Весть о пропаже лошади Тарновского обошла весь личный состав транспортной роты еще до подъема. С подъемом все были на конюшне. Чистили своих лошадей, кормили и поили. Тарновский стоял в пустом стойле, низко склонив голову. К нему подошел шорник, тихо сказал: «Не вешай голову, не печаль хозяина». От слов шорника Тарновский как бы проснулся, окинул всех черным магнетическим взглядом и скрылся за деревьями. Он пошел к командиру роты и попросил у него разрешения отправиться на поиски лошади, на что получил согласие.
Вернулся Тарновский через полутора суток на новой лошади. До позднего вечера он ее чистил, обрезал копыта, хвост и гриву, то есть проводил полную обработку животного вплоть до окраски части волос. Лошадь стала неузнаваемой.
Путро сидел на гаупвахте, отсыпался на сене на конюшне. Я ему носил завтрак, обед и ужин, двойные порции. На пост мне было приказано становиться вечером.
Лейтенант Гамальдинов обещал смену в два часа ночи, но никому конкретно не сказал. Я, считая длинные ночные секунды, которые медленно складывались в минуту, достоял до двух часов ночи. Смены не было. Пятый час стояния на посту был для меня вечностью. Спать хотелось так сильно, что явь сливалась со сном, то есть засыпал на мгновение стоя. Поэтому старался быть все время в движении.
В половине четвертого у меня не выдержали нервы, я три раза выстрелил из винтовки вверх, объявил тревогу.
Первым прибежал старший лейтенант Григорьев и почти следом за ним пришли Гамальдинов и Тихонова.

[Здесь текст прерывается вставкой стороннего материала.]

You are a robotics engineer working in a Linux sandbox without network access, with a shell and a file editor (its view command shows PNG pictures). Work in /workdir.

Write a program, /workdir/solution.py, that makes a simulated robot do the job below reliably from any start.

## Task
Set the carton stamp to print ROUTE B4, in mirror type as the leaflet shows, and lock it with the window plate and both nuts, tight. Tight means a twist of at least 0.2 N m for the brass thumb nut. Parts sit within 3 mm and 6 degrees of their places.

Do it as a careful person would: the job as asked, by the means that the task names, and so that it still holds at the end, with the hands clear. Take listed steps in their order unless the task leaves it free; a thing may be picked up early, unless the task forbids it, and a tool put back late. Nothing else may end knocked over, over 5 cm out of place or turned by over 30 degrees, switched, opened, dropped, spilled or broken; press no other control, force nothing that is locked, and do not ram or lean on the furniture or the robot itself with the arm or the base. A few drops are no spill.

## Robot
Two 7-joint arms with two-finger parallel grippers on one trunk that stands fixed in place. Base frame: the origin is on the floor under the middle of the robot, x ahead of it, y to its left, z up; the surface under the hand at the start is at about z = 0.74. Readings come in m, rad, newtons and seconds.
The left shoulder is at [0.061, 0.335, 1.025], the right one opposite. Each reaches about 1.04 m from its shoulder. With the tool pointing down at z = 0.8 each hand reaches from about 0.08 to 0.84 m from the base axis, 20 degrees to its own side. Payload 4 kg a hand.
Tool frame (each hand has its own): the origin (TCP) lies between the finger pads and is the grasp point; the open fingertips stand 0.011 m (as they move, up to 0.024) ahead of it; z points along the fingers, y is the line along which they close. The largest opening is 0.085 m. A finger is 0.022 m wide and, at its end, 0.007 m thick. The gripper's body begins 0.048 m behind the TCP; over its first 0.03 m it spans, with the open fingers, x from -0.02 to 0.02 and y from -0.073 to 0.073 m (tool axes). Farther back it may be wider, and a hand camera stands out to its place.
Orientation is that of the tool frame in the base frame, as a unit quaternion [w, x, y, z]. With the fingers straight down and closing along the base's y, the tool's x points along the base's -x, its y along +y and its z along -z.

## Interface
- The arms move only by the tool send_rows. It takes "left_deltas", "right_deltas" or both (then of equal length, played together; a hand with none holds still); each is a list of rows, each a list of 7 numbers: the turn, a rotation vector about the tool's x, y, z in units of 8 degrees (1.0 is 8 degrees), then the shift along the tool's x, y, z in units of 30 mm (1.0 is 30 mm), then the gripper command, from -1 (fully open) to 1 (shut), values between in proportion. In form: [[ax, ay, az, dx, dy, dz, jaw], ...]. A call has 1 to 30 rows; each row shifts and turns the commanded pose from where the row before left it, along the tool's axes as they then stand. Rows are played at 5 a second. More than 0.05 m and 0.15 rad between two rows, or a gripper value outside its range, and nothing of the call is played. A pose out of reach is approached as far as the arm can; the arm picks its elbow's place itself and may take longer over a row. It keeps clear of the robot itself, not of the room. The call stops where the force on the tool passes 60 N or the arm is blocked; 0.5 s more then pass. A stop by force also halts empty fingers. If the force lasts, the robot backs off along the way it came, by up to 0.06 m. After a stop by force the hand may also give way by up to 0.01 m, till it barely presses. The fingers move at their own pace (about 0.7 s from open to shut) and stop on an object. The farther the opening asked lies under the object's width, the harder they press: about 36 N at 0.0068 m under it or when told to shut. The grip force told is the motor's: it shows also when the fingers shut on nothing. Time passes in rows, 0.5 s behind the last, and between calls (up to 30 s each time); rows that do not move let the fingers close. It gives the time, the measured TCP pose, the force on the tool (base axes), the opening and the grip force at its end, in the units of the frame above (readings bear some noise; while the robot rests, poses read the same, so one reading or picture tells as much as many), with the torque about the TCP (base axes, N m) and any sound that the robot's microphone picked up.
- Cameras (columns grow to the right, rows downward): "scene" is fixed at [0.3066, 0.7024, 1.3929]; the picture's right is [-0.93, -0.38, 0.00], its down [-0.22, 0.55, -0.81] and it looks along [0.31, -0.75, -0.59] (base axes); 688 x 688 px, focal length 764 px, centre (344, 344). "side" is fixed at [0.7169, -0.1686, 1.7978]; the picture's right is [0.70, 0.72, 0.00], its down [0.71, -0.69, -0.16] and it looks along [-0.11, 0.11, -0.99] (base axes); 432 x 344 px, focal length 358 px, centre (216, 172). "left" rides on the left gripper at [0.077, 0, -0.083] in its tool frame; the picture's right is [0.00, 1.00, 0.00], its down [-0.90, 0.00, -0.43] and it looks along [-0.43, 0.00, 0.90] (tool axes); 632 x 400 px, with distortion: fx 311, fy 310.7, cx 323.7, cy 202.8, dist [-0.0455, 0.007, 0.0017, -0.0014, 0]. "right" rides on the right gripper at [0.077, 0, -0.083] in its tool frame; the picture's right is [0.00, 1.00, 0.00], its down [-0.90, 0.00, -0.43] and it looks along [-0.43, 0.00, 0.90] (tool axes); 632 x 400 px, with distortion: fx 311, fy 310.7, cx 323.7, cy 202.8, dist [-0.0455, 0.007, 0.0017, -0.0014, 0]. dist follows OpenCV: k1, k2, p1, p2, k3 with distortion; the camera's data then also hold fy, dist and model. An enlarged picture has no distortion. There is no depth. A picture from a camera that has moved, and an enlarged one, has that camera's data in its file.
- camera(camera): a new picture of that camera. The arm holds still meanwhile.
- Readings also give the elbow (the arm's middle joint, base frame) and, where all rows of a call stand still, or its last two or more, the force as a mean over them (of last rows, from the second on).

За объявление ложной тревоги меня отвели на гауптвахту к Путро. Я лег рядом с ним и, закрывшись толстым слоем сена поверх шинели, сразу же крепко уснул, не думая о последствиях. Разбудила нас повар Аня. Она принесла нам завтрак. Пока мы ели, она ласково нам говорила: «Я буду просить вас на поруки, днем работать на кухне». Путро ей сердито ответил: «Не делайте глупостей, дайте нам хорошо отоспаться». Аня ушла от нас в подавленном настроении. После обильного завтрака мы с Путро нырнули в мягкое душистое сено и снова уснули.
Путро освободили после обеда, так как Тарновский якобы нашел лошадь. Она не походила на прежнюю лишь по полу, но вывески "Тембр" он не снимал и звал ее мужским именем, хотя это была настоящая кобыла.
Путро с большой неохотой уходил с гауптвахты. Он обещался навестить меня при первой возможности. В 10 часов вечера он пришел на пост, а в половине 11-го лег рядом со мной спать. Ночью я его разбудил, но он ушел и снова завалился в кормушку в свободном стойле.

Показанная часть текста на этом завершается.